Showing impressive work from actual projects, where you have worked with other people is also a big plus. Look for game jams in your region. Jams are a good and quick way to get some content with project context.

So to your question specifically: it’s more art book than art gallery for concept artists. Process for concept artists is as important as the final result. 3D artist need to include references and model sheets as well, so the AD can see how well they translate concept art to model. They also need to show naked meshes and texture maps, so the 3D lead can assess the quality of the work. Illustrators however better focus mostly on the final work.

5. Form.

Each and every image has your contact information on it. A small readable line of text near the border of the image is fine. No watermarks.

Don’t sign your images like Karl Lagerfeld. Really don’t. Nobody is impressed by a concept artists putting a big artist’s signature next to a character that is as big as that character’s thigh.
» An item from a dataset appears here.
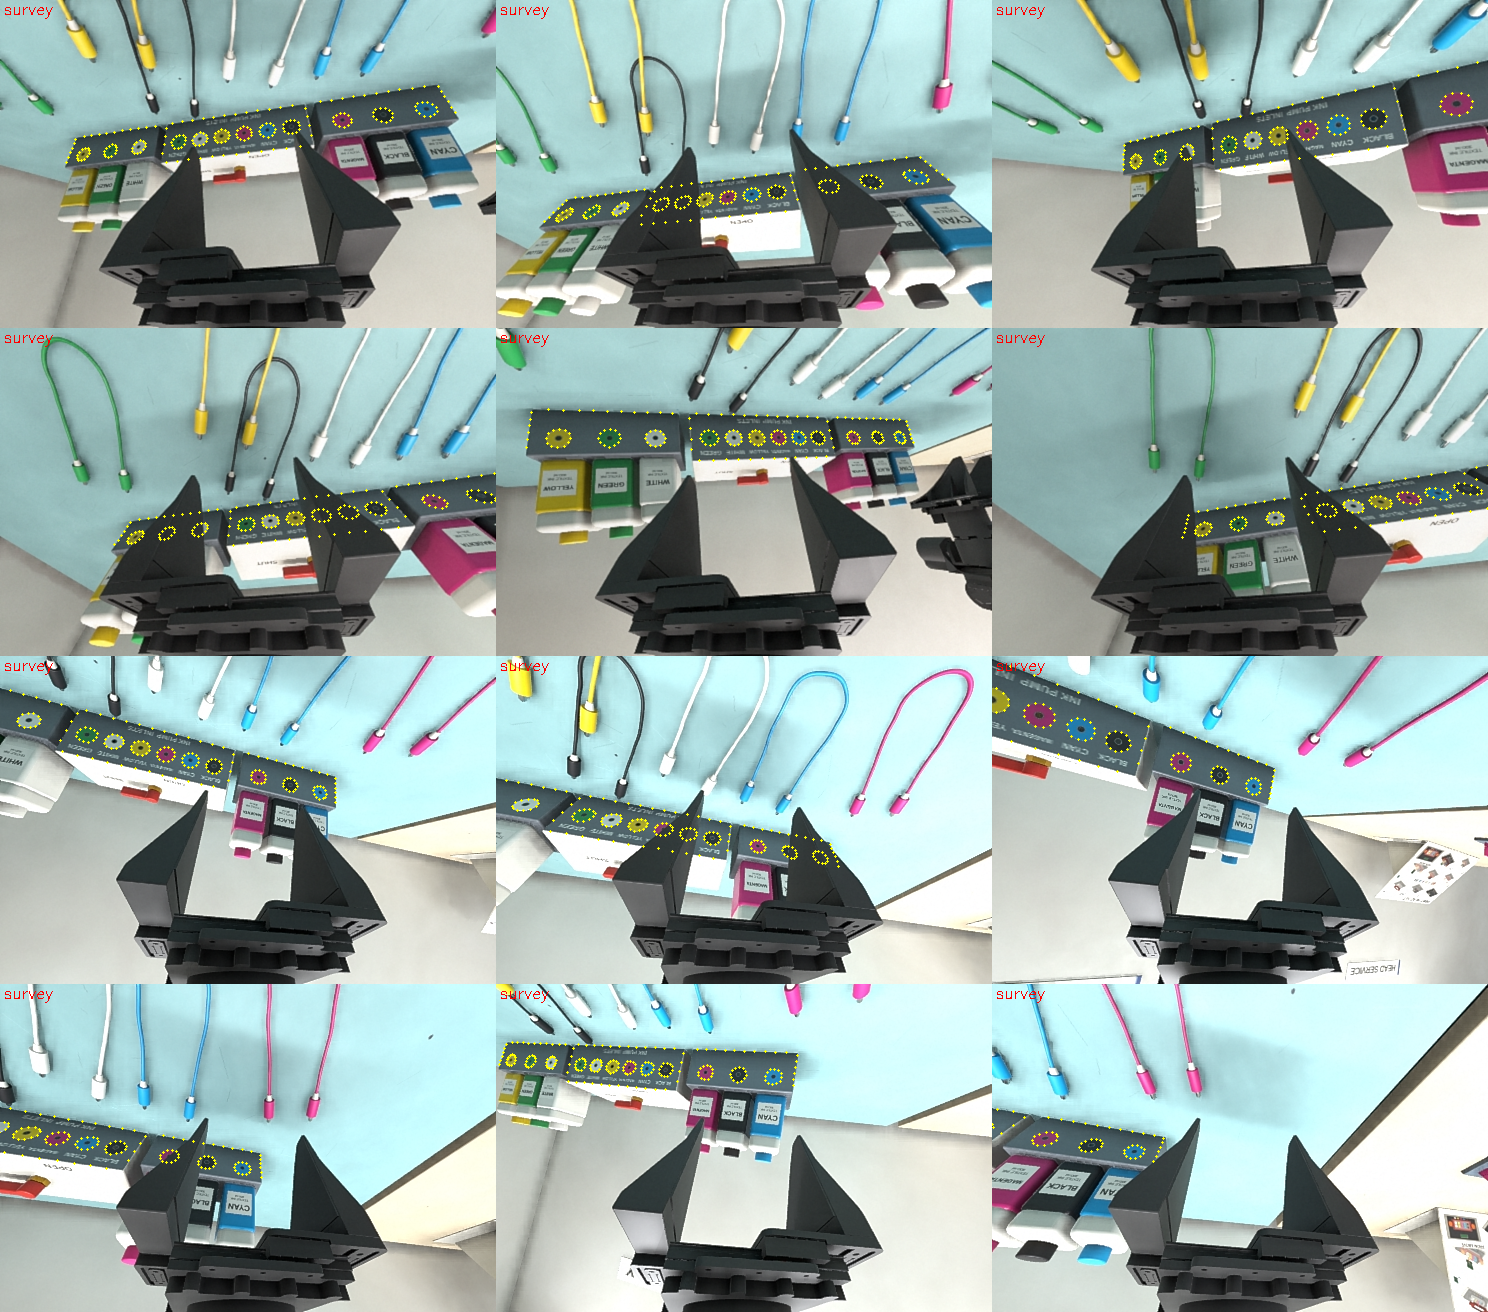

It’s rather pretentious.

Always send PDFs when applying for a job, even when you invite them to your site as well. You never know what happens when they stumble upon you in their files. Also having something to print out is really comfortable for recruiters.

Keep PDFs under 4mb, under 2mb is even better. No fancy cover pages for PDFs. Cut to the chase, don’t let them waste their printer ink. Start with your resume best.

6. Be a person.

Make yourself visible at conventions, recruiting events, public events and all that. There is nothing more valuable than having shaken hands with a recruiter and snatched a direct contact before sending an application.

7. Get second opinions.

What you have just read is 1 opinion from 1 person. I’m confident in my advice, since I work as an art director and recruiter for 4 years, am working as a freelance artist for 9 years and work with art teachers to prepare game art students for the professional world for 5 years now. So I bring a couple of perspectives to this.

However, other recruiters have other opinions and preferences. Do your research. Ask around.

I hope that helps.

2 Replies to “How to Build Your Portfolio?”

  1. Little confused about “Show your best only” vs “1 work sample does not mean 1 image”

    If you’re only supposed to show your best, then how can you show your process behind them? Because the beginning is hardly the best of the process right?

  2. Do you have an example of #5 you could provide? Both the line of contact info in an image, and the pdf smaller than 4mb? I have used a PDF resume (it’s all infographic like) and it works 50/50; if I know it’s an individual that will print it out to read it, it blows them away. However if it’s a recruiter or a website that tries to digest it into a recruiting system, it blows up, doesn’t get in their system, and I never hear from them again.